Figure 1.

Altering ploidy in early X. laevis embryos (a) Haploid X. laevis embryos were generated by fertilizing eggs with UV-irradiated crushed X. laevis testes. Both haploid and diploid embryos underwent the first cleavage at ~1.5 hpf. Haploidy was verified by the irregular morphology of the tadpoles and their inability to develop past the swimming stage. (b) Genomic DNA was isolated from thirty 4 hpf embryos for each condition. 0.4 embryo equivalents of genomic DNA were run on 1.2% TAE agarose gels. DNA was visualized with ethidium bromide, quantified using ImageJ, and normalized to the diploid control. One representative gel and means from two independent experiments are shown. Error bars represent SD. (c) Whole un-arrested 4 hpf diploid and haploid embryos were fixed, bleached, stained for DNA with Sytox Green, and cleared. Animal pole cells were imaged for DNA intensity quantification. Several embryos from two different batches of diploid and haploid embryos were imaged. Total number of nuclei quantified: diploid, n = 38; haploid, n = 23. Error bars represent SD. ***p < 0.001. Scale bar, 20 µm. (d) Whole microinjected, un-arrested 4.5 hpf diploid and haploid embryos were fixed, bleached, stained for DNA with Sytox Green, and cleared. Animal pole cells were imaged and nuclear cross-sectional area quantified.
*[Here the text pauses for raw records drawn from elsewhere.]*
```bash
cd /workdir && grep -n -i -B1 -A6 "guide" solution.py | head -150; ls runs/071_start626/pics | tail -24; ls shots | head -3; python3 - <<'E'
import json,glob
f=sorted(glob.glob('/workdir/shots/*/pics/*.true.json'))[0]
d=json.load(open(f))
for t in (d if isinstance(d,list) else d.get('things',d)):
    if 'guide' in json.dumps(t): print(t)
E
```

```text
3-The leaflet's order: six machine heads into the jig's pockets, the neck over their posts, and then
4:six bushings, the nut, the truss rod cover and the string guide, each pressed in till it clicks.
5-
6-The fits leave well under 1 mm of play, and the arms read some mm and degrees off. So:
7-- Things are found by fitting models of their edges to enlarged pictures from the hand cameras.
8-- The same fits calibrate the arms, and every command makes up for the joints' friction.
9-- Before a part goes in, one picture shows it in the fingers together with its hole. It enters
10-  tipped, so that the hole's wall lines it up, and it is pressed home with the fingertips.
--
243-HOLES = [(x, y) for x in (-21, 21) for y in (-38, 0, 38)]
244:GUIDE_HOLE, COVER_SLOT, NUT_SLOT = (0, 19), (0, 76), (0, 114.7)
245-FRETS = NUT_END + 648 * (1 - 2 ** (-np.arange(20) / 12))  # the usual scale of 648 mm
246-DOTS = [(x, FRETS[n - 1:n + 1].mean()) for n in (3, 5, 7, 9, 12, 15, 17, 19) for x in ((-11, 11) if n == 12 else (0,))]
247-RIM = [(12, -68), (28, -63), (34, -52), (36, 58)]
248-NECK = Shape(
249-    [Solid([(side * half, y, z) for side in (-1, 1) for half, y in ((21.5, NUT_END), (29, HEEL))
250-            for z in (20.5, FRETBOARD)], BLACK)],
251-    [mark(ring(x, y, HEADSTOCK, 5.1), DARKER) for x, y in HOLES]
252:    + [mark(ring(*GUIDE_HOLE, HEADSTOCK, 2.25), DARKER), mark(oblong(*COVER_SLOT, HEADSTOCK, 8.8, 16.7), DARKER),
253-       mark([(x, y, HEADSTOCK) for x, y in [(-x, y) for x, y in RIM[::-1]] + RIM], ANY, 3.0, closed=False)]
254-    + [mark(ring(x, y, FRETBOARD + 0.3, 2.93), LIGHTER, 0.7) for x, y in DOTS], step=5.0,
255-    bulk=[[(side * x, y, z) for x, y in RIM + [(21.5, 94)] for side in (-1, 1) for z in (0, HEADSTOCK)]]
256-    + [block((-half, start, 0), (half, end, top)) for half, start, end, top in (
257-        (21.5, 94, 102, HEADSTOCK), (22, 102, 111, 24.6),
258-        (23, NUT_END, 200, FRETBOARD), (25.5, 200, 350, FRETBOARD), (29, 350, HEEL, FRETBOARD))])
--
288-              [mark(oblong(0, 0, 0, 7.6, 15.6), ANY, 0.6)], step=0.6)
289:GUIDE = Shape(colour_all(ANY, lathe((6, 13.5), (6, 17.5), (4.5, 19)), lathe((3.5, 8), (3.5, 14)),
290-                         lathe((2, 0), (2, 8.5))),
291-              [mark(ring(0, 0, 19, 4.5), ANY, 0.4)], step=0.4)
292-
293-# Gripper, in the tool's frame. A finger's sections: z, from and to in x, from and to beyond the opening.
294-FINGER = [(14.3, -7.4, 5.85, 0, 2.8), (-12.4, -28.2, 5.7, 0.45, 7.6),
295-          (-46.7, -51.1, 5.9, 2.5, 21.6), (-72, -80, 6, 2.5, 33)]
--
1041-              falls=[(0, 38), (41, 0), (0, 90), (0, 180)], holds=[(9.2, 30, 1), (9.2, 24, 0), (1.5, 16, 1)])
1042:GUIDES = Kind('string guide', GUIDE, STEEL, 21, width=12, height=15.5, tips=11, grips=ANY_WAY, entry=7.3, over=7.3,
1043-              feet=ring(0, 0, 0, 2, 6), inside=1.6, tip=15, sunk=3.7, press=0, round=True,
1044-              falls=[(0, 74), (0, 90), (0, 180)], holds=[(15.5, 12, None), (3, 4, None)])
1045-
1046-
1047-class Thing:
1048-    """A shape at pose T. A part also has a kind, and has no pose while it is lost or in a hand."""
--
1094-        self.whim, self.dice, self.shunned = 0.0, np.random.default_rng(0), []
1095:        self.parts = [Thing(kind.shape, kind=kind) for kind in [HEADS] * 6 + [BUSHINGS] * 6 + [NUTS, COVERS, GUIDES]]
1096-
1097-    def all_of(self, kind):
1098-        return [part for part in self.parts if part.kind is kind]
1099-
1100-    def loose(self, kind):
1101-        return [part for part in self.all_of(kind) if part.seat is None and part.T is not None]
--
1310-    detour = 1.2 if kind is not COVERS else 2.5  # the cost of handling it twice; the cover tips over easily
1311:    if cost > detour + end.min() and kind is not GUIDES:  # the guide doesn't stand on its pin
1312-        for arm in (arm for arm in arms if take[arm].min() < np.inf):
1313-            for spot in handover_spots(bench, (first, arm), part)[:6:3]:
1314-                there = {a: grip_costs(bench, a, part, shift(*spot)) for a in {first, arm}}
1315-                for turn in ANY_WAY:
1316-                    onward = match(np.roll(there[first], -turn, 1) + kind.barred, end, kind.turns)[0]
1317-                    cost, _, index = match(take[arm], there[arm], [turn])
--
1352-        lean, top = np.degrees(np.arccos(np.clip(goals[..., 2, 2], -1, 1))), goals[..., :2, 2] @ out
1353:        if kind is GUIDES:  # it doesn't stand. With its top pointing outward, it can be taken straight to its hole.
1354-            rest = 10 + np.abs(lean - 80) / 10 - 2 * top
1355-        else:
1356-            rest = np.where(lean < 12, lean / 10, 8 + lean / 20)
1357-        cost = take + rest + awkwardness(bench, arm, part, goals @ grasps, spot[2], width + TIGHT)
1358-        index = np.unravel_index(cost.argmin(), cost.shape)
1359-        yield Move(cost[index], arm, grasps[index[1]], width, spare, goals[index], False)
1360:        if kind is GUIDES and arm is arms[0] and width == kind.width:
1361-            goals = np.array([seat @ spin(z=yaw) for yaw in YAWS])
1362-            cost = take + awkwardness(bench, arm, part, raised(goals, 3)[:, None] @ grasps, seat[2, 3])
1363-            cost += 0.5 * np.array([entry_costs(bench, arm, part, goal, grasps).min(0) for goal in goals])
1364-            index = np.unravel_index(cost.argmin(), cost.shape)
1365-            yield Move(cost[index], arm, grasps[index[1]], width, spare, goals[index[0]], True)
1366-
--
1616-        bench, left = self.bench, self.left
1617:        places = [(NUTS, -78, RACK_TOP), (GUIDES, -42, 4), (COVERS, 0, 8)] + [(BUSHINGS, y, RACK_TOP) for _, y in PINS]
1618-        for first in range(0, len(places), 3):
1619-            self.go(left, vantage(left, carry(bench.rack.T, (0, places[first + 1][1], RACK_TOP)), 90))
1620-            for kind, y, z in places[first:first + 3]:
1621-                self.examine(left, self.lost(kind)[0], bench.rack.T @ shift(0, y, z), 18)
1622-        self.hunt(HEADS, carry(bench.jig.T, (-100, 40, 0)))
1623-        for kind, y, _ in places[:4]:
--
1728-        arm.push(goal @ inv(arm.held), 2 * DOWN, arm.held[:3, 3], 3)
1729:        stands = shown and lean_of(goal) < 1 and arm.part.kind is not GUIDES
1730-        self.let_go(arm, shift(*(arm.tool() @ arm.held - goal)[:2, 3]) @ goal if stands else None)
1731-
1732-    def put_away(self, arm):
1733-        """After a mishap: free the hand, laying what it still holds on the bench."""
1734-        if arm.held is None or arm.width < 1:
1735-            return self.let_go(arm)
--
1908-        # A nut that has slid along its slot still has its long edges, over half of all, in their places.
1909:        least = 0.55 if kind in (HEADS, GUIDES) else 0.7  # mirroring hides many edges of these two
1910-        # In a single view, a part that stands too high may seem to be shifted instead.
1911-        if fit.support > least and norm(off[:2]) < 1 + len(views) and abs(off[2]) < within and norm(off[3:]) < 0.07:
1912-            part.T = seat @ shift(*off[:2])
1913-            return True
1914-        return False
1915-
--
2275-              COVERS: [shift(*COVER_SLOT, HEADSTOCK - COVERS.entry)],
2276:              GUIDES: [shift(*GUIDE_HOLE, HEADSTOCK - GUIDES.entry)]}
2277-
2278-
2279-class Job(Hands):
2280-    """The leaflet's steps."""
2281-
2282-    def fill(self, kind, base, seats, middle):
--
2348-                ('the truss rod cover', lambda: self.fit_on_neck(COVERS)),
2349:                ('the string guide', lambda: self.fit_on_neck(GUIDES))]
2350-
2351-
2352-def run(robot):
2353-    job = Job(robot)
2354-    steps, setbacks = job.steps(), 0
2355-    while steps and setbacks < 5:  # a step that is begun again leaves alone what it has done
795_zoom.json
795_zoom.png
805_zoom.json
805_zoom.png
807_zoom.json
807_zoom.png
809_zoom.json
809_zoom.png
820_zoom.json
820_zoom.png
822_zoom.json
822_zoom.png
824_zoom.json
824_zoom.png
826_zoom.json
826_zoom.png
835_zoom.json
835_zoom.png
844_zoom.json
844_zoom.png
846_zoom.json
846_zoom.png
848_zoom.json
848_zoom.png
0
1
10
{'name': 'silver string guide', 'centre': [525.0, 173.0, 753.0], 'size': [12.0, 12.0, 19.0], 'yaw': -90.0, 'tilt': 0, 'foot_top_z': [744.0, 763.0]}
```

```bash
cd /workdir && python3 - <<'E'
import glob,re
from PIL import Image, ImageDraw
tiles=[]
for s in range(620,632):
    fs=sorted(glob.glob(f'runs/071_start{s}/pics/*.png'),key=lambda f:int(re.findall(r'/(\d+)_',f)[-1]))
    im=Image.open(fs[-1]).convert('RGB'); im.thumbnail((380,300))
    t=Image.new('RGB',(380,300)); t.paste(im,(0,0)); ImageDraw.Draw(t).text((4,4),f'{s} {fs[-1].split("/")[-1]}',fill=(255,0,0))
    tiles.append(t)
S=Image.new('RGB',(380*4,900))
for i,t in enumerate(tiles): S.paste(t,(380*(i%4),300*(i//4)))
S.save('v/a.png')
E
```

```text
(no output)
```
We previously demonstrated that nuclear cross-sectional areas accurately reflect nuclear volumes⁶. Several embryos from two different batches of diploid and haploid embryos were imaged. Total number of nuclei quantified: GFP diploid, n = 55; GFP haploid, n = 47; GFP-Rtn4b high conc. diploid, n = 65; GFP-Rtn4b high conc. haploid, n = 49; GFP-Rtn4a diploid, n = 44; GFP-Rtn4a haploid, n = 95. The means from two independent experiments are shown. Error bars represent SD. ***p < 0.001; NS = not significant. All nuclear size differences between haploids were statistically significant by p < 0.001.